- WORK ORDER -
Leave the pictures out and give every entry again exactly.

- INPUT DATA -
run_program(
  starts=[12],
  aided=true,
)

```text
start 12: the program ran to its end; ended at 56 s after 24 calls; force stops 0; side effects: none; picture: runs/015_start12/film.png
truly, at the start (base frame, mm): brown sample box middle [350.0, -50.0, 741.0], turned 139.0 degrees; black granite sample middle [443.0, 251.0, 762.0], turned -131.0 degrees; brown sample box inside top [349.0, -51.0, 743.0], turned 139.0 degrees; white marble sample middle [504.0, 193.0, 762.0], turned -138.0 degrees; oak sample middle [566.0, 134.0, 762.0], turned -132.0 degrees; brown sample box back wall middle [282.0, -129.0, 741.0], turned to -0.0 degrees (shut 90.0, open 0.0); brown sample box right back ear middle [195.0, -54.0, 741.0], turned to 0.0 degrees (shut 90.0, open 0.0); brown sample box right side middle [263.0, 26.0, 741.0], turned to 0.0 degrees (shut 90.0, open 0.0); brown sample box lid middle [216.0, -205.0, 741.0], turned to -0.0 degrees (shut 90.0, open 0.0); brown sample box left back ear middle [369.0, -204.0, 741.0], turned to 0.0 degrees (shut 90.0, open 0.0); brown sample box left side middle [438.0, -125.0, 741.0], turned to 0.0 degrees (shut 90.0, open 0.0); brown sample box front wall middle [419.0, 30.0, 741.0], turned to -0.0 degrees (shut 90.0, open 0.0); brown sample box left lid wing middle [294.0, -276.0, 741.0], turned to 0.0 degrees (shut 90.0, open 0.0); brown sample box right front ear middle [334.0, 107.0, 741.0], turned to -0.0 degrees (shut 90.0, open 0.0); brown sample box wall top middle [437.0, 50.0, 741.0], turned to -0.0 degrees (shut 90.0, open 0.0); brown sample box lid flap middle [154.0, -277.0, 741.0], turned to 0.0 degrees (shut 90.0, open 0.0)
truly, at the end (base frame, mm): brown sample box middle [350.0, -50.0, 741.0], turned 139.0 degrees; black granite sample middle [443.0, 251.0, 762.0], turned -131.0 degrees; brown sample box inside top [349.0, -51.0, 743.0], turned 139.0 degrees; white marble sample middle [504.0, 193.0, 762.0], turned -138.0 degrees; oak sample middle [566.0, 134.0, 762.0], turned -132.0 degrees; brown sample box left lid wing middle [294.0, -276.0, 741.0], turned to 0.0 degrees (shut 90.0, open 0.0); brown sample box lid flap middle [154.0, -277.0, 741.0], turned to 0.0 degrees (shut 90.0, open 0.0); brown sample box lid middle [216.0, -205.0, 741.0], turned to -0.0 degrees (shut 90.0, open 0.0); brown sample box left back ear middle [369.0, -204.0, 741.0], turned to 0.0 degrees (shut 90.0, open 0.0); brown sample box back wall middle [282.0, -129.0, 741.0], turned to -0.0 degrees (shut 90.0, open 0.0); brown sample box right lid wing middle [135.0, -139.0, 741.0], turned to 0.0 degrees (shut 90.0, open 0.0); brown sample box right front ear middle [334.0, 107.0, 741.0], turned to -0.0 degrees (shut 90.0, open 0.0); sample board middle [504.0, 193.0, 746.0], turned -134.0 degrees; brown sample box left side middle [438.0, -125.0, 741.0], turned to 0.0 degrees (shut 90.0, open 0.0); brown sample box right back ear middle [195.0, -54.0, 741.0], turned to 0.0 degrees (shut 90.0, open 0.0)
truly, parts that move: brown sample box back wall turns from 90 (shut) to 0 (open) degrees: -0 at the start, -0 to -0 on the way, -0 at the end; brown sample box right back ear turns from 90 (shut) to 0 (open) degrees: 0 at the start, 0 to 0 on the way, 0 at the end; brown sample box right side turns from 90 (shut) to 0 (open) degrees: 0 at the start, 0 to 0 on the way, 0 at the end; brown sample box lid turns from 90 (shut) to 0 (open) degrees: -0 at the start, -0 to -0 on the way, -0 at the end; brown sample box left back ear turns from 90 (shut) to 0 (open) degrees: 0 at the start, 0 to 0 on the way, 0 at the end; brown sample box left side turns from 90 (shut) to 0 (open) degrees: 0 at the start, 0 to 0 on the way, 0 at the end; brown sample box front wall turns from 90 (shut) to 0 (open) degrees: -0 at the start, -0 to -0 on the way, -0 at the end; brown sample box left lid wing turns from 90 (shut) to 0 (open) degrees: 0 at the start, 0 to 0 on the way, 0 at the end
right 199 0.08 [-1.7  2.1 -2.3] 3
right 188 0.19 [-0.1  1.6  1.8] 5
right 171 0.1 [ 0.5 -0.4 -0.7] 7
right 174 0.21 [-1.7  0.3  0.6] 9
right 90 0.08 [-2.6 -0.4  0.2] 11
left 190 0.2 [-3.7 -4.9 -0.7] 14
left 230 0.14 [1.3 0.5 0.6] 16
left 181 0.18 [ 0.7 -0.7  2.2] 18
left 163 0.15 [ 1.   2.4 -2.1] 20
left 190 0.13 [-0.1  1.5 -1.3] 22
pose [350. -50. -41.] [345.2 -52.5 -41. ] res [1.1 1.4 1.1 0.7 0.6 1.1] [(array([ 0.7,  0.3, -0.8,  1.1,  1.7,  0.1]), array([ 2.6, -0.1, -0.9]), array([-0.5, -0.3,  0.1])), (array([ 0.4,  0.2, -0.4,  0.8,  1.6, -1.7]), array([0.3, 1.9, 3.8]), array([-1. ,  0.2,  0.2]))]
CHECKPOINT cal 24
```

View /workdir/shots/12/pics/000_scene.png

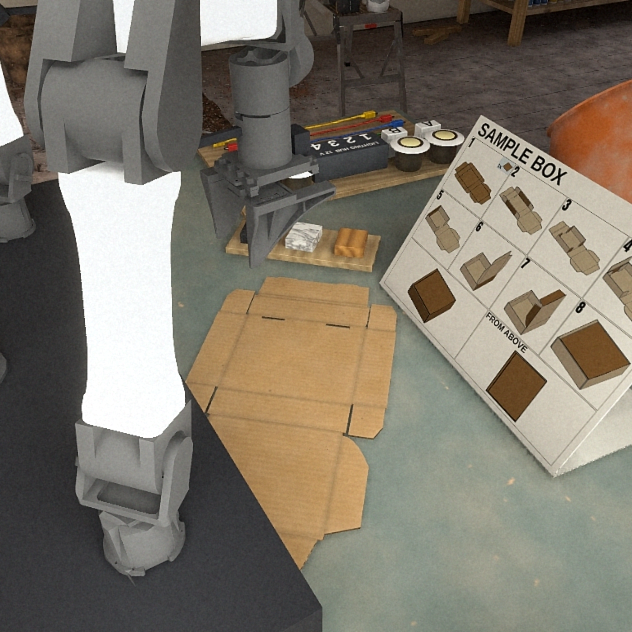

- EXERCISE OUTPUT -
run_program(
  starts=[12],
  aided=true,
)

```text
start 12: the program ran to its end; ended at 56 s after 24 calls; force stops 0; side effects: none; picture: runs/015_start12/film.png
truly, at the start (base frame, mm): brown sample box middle [350.0, -50.0, 741.0], turned 139.0 degrees; black granite sample middle [443.0, 251.0, 762.0], turned -131.0 degrees; brown sample box inside top [349.0, -51.0, 743.0], turned 139.0 degrees; white marble sample middle [504.0, 193.0, 762.0], turned -138.0 degrees; oak sample middle [566.0, 134.0, 762.0], turned -132.0 degrees; brown sample box back wall middle [282.0, -129.0, 741.0], turned to -0.0 degrees (shut 90.0, open 0.0); brown sample box right back ear middle [195.0, -54.0, 741.0], turned to 0.0 degrees (shut 90.0, open 0.0); brown sample box right side middle [263.0, 26.0, 741.0], turned to 0.0 degrees (shut 90.0, open 0.0); brown sample box lid middle [216.0, -205.0, 741.0], turned to -0.0 degrees (shut 90.0, open 0.0); brown sample box left back ear middle [369.0, -204.0, 741.0], turned to 0.0 degrees (shut 90.0, open 0.0); brown sample box left side middle [438.0, -125.0, 741.0], turned to 0.0 degrees (shut 90.0, open 0.0); brown sample box front wall middle [419.0, 30.0, 741.0], turned to -0.0 degrees (shut 90.0, open 0.0); brown sample box left lid wing middle [294.0, -276.0, 741.0], turned to 0.0 degrees (shut 90.0, open 0.0); brown sample box right front ear middle [334.0, 107.0, 741.0], turned to -0.0 degrees (shut 90.0, open 0.0); brown sample box wall top middle [437.0, 50.0, 741.0], turned to -0.0 degrees (shut 90.0, open 0.0); brown sample box lid flap middle [154.0, -277.0, 741.0], turned to 0.0 degrees (shut 90.0, open 0.0)
truly, at the end (base frame, mm): brown sample box middle [350.0, -50.0, 741.0], turned 139.0 degrees; black granite sample middle [443.0, 251.0, 762.0], turned -131.0 degrees; brown sample box inside top [349.0, -51.0, 743.0], turned 139.0 degrees; white marble sample middle [504.0, 193.0, 762.0], turned -138.0 degrees; oak sample middle [566.0, 134.0, 762.0], turned -132.0 degrees; brown sample box left lid wing middle [294.0, -276.0, 741.0], turned to 0.0 degrees (shut 90.0, open 0.0); brown sample box lid flap middle [154.0, -277.0, 741.0], turned to 0.0 degrees (shut 90.0, open 0.0); brown sample box lid middle [216.0, -205.0, 741.0], turned to -0.0 degrees (shut 90.0, open 0.0); brown sample box left back ear middle [369.0, -204.0, 741.0], turned to 0.0 degrees (shut 90.0, open 0.0); brown sample box back wall middle [282.0, -129.0, 741.0], turned to -0.0 degrees (shut 90.0, open 0.0); brown sample box right lid wing middle [135.0, -139.0, 741.0], turned to 0.0 degrees (shut 90.0, open 0.0); brown sample box right front ear middle [334.0, 107.0, 741.0], turned to -0.0 degrees (shut 90.0, open 0.0); sample board middle [504.0, 193.0, 746.0], turned -134.0 degrees; brown sample box left side middle [438.0, -125.0, 741.0], turned to 0.0 degrees (shut 90.0, open 0.0); brown sample box right back ear middle [195.0, -54.0, 741.0], turned to 0.0 degrees (shut 90.0, open 0.0)
truly, parts that move: brown sample box back wall turns from 90 (shut) to 0 (open) degrees: -0 at the start, -0 to -0 on the way, -0 at the end; brown sample box right back ear turns from 90 (shut) to 0 (open) degrees: 0 at the start, 0 to 0 on the way, 0 at the end; brown sample box right side turns from 90 (shut) to 0 (open) degrees: 0 at the start, 0 to 0 on the way, 0 at the end; brown sample box lid turns from 90 (shut) to 0 (open) degrees: -0 at the start, -0 to -0 on the way, -0 at the end; brown sample box left back ear turns from 90 (shut) to 0 (open) degrees: 0 at the start, 0 to 0 on the way, 0 at the end; brown sample box left side turns from 90 (shut) to 0 (open) degrees: 0 at the start, 0 to 0 on the way, 0 at the end; brown sample box front wall turns from 90 (shut) to 0 (open) degrees: -0 at the start, -0 to -0 on the way, -0 at the end; brown sample box left lid wing turns from 90 (shut) to 0 (open) degrees: 0 at the start, 0 to 0 on the way, 0 at the end
right 199 0.08 [-1.7  2.1 -2.3] 3
right 188 0.19 [-0.1  1.6  1.8] 5
right 171 0.1 [ 0.5 -0.4 -0.7] 7
right 174 0.21 [-1.7  0.3  0.6] 9
right 90 0.08 [-2.6 -0.4  0.2] 11
left 190 0.2 [-3.7 -4.9 -0.7] 14
left 230 0.14 [1.3 0.5 0.6] 16
left 181 0.18 [ 0.7 -0.7  2.2] 18
left 163 0.15 [ 1.   2.4 -2.1] 20
left 190 0.13 [-0.1  1.5 -1.3] 22
pose [350. -50. -41.] [345.2 -52.5 -41. ] res [1.1 1.4 1.1 0.7 0.6 1.1] [(array([ 0.7,  0.3, -0.8,  1.1,  1.7,  0.1]), array([ 2.6, -0.1, -0.9]), array([-0.5, -0.3,  0.1])), (array([ 0.4,  0.2, -0.4,  0.8,  1.6, -1.7]), array([0.3, 1.9, 3.8]), array([-1. ,  0.2,  0.2]))]
CHECKPOINT cal 24
```

View /workdir/shots/12/pics/000_scene.png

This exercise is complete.